Self-Disclosing Detected Violations
If violations are identified during efforts to comply with sanctions, voluntary self-disclosure to OFAC and other regulators is generally advisable. Key considerations include:
- Disclosing within a reasonable time of detection to show good faith
- Providing a complete account of the relevant facts and circumstances
- Explaining the causes of the violations and remedial measures implemented
- Committing to cooperate fully with any investigations
Self-disclosure does not guarantee leniency, but is viewed favorably and can yield substantially reduced penalties. However, regulators expect prompt and complete disclosures.

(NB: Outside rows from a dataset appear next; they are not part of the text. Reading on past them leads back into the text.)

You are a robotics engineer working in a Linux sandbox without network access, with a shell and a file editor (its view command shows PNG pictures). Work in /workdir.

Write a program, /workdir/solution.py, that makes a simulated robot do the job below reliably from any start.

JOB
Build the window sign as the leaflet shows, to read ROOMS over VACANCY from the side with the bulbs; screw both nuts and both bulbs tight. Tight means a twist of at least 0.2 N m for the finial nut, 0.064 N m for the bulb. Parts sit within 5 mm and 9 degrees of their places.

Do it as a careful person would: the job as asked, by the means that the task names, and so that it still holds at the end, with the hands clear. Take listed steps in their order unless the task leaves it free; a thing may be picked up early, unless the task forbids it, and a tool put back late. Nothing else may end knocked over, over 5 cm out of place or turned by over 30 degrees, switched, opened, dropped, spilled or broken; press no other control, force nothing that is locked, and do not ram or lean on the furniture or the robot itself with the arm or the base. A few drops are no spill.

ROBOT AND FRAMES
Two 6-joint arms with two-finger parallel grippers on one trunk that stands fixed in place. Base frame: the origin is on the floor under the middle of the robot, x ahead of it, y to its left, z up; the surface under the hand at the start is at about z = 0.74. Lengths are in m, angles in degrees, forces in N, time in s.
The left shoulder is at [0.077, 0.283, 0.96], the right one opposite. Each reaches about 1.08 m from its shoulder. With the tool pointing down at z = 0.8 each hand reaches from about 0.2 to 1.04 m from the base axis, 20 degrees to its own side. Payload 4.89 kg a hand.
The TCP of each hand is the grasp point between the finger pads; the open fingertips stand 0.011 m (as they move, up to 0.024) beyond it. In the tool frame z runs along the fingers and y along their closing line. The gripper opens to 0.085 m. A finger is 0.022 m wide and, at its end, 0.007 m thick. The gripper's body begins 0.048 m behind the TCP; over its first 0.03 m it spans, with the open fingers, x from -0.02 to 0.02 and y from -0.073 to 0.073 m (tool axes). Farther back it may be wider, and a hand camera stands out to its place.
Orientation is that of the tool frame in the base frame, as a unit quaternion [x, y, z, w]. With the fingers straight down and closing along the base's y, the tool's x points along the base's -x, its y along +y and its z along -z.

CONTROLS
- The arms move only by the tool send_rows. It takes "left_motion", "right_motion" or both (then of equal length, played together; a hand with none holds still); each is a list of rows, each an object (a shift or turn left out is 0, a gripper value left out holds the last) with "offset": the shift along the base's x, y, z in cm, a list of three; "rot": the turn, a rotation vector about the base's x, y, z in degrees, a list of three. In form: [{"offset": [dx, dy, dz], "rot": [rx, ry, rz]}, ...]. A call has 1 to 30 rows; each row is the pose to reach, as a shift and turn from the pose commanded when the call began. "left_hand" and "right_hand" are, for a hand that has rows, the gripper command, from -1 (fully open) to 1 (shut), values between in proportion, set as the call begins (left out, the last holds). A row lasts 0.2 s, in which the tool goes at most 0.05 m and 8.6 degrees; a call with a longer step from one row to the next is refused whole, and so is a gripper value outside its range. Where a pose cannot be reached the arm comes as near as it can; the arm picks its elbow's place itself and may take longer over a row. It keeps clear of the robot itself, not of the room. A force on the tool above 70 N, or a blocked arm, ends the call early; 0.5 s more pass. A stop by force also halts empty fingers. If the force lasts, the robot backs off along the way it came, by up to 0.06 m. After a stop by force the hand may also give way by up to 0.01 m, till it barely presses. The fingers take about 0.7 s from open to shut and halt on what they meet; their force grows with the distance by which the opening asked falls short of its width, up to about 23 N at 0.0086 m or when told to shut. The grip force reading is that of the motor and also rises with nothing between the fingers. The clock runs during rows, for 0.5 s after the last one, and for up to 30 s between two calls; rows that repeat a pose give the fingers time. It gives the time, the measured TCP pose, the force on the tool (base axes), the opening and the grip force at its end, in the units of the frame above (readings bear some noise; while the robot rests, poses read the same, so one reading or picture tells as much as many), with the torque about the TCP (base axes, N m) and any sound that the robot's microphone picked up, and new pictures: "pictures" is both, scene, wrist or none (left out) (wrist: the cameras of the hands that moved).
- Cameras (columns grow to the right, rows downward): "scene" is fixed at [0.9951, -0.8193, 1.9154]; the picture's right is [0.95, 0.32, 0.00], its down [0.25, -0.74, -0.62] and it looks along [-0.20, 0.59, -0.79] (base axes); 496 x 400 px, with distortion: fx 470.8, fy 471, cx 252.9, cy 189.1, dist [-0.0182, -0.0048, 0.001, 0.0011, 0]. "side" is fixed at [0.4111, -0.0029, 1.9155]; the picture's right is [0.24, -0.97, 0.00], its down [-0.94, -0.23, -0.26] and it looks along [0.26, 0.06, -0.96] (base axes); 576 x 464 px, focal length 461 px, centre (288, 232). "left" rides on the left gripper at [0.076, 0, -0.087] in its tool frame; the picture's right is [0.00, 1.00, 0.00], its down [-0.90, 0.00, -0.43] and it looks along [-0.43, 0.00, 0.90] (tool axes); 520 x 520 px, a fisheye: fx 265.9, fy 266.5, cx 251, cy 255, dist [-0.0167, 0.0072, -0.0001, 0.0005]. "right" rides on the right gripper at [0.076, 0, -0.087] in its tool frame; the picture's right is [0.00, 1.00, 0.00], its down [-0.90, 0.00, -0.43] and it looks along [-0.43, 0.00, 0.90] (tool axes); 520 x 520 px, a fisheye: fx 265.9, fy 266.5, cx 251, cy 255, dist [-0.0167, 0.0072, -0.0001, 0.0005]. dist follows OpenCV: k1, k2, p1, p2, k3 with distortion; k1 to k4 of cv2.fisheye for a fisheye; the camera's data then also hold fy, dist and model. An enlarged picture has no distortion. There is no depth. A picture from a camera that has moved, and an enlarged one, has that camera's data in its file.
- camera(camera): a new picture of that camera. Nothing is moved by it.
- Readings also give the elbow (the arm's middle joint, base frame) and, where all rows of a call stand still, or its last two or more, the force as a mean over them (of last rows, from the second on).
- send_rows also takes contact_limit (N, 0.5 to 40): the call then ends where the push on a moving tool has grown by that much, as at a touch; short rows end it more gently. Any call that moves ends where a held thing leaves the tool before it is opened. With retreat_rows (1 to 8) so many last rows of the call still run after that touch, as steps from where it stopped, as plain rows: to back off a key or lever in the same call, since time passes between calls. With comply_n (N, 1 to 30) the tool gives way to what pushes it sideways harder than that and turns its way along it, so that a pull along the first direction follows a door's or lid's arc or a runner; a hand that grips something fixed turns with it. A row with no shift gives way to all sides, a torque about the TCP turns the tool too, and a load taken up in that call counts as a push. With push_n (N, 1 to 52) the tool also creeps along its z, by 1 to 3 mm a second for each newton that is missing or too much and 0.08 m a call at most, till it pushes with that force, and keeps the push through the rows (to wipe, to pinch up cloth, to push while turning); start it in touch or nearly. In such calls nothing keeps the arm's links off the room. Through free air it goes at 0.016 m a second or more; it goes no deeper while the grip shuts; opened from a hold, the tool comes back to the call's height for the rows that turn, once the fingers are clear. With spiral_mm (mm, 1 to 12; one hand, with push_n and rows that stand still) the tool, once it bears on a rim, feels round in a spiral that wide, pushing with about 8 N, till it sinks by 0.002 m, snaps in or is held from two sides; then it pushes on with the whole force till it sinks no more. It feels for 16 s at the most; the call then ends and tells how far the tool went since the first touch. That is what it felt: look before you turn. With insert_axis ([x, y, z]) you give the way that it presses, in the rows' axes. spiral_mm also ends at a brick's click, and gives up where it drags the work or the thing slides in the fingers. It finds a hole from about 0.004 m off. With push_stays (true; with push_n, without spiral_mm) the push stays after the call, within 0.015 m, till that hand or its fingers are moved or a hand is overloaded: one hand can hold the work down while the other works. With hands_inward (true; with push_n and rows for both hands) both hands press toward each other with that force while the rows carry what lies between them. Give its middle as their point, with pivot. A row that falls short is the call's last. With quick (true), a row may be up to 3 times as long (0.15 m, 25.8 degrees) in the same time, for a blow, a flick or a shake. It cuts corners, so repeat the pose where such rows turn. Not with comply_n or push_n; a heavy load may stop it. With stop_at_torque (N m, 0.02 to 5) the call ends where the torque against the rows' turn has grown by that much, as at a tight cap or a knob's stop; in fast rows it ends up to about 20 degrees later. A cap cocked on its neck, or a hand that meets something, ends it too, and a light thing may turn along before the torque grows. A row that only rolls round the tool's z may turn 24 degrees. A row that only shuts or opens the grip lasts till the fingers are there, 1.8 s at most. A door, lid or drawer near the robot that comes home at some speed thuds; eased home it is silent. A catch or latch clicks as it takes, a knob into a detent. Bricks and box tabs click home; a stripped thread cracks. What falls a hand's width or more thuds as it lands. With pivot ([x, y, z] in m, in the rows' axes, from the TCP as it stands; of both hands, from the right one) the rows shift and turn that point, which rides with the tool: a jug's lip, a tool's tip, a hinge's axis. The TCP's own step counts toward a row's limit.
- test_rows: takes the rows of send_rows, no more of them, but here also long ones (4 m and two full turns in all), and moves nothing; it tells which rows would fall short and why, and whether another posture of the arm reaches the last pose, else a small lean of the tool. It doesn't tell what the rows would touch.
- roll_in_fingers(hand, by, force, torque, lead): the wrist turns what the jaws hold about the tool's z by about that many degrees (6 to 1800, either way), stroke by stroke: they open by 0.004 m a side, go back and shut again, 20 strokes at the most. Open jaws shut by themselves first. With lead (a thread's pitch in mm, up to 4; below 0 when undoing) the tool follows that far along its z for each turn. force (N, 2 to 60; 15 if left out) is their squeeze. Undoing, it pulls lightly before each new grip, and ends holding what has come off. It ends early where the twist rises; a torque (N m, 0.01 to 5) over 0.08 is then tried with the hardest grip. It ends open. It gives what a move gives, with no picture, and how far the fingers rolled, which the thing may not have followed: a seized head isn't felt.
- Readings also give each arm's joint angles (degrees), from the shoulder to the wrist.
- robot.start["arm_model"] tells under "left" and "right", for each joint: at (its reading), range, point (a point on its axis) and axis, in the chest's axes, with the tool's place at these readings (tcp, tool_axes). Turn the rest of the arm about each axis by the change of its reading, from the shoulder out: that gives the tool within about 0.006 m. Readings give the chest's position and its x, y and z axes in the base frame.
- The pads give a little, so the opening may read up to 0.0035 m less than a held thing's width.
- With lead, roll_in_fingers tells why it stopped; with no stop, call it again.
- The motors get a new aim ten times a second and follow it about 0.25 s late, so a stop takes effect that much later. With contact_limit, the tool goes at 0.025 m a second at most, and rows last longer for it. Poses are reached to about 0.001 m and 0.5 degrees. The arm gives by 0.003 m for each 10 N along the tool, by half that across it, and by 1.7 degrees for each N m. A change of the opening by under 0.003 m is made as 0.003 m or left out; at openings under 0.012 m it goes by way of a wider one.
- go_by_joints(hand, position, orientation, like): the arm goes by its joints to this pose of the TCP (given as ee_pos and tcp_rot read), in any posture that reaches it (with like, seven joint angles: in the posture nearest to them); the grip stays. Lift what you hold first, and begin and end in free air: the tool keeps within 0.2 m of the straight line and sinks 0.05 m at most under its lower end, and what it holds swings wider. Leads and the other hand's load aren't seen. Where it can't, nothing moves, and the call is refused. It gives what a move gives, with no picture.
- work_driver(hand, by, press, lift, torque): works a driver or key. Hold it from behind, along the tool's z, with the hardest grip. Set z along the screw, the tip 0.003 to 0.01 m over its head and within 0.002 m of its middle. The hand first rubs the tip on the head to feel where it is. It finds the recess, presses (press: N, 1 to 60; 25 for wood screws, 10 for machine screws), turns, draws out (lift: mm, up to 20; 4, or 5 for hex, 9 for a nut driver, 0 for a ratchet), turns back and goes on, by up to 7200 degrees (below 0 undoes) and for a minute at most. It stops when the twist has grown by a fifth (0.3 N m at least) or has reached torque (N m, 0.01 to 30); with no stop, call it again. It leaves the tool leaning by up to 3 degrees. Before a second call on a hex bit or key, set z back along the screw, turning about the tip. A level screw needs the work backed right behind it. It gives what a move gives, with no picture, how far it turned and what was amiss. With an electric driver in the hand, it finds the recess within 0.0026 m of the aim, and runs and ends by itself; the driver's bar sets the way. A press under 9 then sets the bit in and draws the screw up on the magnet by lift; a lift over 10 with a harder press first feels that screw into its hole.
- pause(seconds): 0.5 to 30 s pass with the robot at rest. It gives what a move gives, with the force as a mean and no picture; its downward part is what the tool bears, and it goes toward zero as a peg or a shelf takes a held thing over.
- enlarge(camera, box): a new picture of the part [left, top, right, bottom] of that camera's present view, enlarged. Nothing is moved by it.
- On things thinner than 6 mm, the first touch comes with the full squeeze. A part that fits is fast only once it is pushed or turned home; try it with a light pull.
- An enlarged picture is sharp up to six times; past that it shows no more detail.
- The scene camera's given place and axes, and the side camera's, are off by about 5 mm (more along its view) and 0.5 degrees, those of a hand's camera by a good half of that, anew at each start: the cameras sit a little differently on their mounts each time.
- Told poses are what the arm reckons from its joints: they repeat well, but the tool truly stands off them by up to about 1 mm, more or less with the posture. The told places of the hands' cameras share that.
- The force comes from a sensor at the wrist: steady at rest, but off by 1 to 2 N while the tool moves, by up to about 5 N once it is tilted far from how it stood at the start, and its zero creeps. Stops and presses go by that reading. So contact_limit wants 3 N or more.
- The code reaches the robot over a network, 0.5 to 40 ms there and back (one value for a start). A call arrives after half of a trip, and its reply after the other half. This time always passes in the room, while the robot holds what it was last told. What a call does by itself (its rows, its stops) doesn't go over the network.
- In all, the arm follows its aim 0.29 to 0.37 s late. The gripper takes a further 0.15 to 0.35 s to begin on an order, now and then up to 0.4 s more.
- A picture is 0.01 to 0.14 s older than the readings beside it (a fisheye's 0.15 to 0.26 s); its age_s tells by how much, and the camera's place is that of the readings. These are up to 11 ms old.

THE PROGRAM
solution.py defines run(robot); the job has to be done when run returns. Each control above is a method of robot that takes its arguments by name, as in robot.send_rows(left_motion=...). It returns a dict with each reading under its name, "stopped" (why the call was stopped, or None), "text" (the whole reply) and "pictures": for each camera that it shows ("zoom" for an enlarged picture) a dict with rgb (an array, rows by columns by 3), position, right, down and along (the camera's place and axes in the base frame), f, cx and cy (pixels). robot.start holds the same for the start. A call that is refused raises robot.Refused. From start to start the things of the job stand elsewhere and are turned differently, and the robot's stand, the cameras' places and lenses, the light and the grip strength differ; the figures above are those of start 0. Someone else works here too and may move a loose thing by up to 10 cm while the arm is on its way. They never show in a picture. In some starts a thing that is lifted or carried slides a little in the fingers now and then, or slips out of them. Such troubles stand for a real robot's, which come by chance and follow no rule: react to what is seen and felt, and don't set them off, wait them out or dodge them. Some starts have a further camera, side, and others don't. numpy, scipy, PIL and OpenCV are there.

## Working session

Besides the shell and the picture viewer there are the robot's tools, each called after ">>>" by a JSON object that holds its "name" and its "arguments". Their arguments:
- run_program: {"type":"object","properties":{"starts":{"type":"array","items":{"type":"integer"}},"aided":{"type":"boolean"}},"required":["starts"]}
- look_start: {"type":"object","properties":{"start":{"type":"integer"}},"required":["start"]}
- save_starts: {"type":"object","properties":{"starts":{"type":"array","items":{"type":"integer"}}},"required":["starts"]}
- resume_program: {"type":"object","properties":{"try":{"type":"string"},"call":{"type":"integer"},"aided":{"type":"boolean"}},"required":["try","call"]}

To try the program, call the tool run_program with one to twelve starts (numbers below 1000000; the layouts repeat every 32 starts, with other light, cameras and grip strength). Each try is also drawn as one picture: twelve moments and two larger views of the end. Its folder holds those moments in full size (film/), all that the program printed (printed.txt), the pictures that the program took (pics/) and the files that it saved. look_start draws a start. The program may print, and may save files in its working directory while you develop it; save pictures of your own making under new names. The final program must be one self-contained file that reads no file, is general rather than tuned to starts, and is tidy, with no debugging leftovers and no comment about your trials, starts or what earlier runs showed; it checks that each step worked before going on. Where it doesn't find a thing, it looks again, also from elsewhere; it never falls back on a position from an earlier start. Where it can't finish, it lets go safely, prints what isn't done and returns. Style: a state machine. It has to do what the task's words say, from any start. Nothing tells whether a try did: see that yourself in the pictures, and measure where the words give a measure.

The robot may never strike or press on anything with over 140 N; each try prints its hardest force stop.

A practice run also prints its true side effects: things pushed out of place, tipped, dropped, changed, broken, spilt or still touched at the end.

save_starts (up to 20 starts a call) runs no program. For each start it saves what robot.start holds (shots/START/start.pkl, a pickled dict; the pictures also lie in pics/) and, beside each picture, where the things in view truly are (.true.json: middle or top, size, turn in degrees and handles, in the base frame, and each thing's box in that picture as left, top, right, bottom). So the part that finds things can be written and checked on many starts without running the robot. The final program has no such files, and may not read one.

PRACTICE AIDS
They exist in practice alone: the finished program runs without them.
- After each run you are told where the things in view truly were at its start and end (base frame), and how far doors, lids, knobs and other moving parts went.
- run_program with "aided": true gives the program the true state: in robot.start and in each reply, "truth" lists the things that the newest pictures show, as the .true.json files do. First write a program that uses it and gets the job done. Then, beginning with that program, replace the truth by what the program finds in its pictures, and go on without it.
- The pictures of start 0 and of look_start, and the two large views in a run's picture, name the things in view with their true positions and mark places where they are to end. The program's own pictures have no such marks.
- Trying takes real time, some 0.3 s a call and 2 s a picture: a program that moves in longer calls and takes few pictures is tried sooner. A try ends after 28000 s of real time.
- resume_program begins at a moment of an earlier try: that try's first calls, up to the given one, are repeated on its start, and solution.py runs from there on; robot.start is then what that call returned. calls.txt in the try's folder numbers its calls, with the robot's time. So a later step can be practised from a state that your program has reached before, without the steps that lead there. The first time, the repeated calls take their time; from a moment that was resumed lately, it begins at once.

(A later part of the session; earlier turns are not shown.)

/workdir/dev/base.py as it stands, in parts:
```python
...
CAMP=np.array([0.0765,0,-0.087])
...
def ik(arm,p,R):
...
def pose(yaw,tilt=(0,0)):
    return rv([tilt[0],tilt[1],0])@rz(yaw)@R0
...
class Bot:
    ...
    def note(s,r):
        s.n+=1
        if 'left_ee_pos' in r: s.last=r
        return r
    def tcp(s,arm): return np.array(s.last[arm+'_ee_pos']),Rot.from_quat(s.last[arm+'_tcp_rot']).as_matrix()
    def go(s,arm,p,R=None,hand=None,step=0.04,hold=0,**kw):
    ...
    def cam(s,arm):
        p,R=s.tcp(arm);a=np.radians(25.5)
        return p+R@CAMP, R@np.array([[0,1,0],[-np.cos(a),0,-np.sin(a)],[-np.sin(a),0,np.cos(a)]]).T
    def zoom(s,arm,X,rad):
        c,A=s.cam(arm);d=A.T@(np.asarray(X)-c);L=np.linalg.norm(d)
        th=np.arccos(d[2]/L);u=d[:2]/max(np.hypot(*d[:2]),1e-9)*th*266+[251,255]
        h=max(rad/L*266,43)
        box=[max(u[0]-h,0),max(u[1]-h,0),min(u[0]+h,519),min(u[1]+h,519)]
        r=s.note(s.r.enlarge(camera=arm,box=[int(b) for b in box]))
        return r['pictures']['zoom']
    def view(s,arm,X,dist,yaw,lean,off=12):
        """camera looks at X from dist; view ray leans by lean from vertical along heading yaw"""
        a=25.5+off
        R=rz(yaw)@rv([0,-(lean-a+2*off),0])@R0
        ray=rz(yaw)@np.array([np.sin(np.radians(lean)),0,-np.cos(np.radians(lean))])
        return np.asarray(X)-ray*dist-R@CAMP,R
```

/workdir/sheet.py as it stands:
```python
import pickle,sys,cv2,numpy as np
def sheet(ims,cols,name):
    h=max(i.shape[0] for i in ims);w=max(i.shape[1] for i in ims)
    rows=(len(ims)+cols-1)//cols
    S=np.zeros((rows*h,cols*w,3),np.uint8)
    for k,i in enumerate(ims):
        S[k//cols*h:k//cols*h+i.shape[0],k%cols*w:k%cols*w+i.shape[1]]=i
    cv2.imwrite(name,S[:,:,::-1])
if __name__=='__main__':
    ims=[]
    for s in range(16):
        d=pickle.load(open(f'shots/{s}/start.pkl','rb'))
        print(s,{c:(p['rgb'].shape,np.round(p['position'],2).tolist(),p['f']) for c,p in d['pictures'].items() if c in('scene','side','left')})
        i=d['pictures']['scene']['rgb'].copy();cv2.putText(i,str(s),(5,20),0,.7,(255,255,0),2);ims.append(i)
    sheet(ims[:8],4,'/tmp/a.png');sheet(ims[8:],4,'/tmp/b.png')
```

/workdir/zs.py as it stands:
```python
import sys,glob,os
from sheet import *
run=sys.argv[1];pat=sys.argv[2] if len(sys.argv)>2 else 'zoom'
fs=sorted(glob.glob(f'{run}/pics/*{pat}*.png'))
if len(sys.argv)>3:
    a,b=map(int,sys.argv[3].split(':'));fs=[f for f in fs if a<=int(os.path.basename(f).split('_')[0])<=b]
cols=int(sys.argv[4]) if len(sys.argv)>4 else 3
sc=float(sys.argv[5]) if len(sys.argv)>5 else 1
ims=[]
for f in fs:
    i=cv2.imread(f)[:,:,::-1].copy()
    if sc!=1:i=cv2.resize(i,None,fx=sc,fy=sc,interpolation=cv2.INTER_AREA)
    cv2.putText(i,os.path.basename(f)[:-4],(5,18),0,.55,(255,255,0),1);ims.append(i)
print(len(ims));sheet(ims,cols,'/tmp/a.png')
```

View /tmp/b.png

Pursuing Advocacy and Guidance from Policymakers
Trade associations and companies impacted by sanctions can also pursue clarification and input from policymakers on unwinding prohibited investments, including:
- Requesting general licenses for broader categories of authorized unwinding transactions
- Advocating for safe harbor provisions to protect good faith compliance efforts
- Seeking guidance on treatment of complex ownership structures
- Asking regulators to coordinate between jurisdictions on key differences
While policy shifts often occur slowly, constructive advocacy can help shape more workable rules over time.
By taking prudent steps to comply in good faith, documenting efforts, tapping expertise, disclosing issues, and engaging policymakers, companies can pragmatically navigate the challenges of unwinding sanctioned investments.